3.10. Statistics Analysis
All experiments were repeated three times. Results are expressed as the mean ± standard deviation. Differences between two means were assessed for significance by the two-tailed Student t-test, and a p value of <0.05 was considered significant.
4. Conclusions
The optimal choice of bioadhesive formulation for use in topical antimicrobial PDI will involve a compromise between achieving the necessary release rate of drug and the mechanical characteristics of the formulation, as these factors will affect clinical efficacy and the ease of topical application.

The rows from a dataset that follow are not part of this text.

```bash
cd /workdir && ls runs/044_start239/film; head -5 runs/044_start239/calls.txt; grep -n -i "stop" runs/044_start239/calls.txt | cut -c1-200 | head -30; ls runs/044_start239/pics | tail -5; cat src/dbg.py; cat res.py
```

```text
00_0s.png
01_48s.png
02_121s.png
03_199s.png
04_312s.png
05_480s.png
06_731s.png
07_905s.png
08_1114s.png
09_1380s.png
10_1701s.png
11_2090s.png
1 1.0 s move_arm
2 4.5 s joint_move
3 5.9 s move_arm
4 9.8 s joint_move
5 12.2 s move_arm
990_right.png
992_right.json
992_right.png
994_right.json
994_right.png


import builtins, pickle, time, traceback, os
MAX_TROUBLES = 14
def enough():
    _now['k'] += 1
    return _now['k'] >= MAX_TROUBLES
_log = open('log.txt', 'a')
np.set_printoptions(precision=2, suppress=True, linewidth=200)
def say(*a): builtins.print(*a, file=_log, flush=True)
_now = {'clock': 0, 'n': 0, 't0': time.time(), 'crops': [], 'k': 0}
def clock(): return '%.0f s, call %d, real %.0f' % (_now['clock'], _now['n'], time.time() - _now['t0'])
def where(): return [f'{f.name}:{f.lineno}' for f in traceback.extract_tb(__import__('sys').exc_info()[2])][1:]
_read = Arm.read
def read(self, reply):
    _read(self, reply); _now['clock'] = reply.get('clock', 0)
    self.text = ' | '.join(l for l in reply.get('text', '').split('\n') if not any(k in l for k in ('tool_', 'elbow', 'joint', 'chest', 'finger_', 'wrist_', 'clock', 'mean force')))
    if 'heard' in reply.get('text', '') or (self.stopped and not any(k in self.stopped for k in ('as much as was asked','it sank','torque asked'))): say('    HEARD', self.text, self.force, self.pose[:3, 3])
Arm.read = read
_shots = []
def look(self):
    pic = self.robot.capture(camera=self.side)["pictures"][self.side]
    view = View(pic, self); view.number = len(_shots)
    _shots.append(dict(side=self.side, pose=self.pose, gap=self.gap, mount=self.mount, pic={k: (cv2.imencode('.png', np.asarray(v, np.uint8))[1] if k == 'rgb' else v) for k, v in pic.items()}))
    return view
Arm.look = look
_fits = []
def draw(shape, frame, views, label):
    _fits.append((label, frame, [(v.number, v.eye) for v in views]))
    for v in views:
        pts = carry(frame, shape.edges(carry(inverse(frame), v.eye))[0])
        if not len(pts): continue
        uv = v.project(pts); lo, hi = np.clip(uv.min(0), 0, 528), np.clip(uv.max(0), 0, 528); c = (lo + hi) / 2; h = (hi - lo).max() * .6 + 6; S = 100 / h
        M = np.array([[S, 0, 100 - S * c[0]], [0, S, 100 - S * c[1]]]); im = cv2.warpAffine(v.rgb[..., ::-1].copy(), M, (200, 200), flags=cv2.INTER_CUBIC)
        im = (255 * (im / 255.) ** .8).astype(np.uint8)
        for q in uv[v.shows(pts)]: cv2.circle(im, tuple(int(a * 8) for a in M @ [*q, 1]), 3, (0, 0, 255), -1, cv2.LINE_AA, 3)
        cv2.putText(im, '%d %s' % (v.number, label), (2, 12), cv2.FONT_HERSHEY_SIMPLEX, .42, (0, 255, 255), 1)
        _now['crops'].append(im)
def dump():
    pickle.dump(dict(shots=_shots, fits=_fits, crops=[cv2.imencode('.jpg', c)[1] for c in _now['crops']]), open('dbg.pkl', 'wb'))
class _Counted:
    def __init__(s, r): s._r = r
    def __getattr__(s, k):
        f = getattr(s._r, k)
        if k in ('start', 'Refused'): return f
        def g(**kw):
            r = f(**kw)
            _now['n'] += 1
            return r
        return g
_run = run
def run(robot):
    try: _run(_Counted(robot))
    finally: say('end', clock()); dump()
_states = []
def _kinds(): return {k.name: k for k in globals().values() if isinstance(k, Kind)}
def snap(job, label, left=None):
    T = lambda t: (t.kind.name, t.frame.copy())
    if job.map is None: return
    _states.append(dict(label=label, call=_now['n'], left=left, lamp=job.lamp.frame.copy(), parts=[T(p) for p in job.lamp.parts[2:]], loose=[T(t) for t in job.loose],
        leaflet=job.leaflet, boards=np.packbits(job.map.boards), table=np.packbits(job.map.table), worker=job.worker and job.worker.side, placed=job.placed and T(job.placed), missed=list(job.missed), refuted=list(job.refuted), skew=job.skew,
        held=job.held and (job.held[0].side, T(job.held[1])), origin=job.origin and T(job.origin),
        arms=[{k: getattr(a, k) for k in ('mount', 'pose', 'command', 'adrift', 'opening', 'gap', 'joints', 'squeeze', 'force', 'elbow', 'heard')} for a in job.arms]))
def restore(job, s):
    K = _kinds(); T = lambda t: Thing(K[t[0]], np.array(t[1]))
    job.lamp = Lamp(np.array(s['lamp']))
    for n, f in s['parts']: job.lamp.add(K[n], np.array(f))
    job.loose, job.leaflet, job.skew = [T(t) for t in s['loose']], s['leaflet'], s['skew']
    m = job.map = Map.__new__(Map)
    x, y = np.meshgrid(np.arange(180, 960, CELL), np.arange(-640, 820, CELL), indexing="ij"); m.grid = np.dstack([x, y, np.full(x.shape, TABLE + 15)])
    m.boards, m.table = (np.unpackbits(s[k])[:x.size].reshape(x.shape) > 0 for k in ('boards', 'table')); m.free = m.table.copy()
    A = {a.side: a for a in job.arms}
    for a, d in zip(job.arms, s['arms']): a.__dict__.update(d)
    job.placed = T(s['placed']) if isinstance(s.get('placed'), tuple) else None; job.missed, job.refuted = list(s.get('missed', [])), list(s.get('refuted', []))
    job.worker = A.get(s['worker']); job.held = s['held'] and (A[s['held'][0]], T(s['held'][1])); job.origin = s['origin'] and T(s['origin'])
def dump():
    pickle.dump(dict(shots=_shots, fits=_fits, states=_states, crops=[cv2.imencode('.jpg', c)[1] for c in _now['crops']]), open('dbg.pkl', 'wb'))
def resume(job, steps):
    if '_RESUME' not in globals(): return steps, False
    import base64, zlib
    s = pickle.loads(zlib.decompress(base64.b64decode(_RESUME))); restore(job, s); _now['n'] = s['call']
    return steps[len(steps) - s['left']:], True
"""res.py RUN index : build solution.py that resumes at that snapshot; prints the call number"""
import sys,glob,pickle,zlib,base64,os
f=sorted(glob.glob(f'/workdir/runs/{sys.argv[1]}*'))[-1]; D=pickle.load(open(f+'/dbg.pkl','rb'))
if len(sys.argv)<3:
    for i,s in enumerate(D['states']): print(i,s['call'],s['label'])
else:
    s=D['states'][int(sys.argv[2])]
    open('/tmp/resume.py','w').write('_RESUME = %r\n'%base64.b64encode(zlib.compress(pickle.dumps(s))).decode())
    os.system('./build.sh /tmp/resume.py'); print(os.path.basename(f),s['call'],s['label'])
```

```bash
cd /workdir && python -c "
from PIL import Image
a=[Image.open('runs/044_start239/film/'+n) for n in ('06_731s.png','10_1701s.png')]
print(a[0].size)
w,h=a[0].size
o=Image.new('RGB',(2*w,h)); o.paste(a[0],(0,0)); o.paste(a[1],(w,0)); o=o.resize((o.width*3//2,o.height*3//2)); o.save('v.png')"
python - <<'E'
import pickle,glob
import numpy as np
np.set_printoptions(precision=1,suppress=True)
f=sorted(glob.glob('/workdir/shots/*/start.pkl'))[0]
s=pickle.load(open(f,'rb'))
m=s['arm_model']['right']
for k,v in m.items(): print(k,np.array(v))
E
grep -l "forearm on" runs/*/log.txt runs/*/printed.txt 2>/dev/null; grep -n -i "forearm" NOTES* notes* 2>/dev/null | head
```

TBO biofilm penetration relates to the physicochemical properties of HTC hydrogel. The enhancement strategies for TBO diffusion into biofilm together with formulation strategies should be considered in detail for future clinical applications.
Acknowledgments
Financial support in the authors’ laboratories was provided by the Ministry of Health and Welfare (DOH101-TD-PB-111-TM016) and Ministry of Science and Technology (MOST 104-2320-B-126-001 & MOST103-2320-B-038-009).
Author Contributions
Chueh-Pin Chen participated in the design of the experiment and carried out the work. Chien-Ming Hsieh participated in the design of the study and coordinated the draft of the manuscript. Tsuimin Tsai and Jen-Chang Yang participated in the design of HCT formulation and performed the statistical analysis. All the authors read and approved the final manuscript. Chin-Tin Chen conceived the study, participated in its design and coordination, and finalized the draft of the manuscript.
Conflicts of Interest
The authors declare no conflict of interest.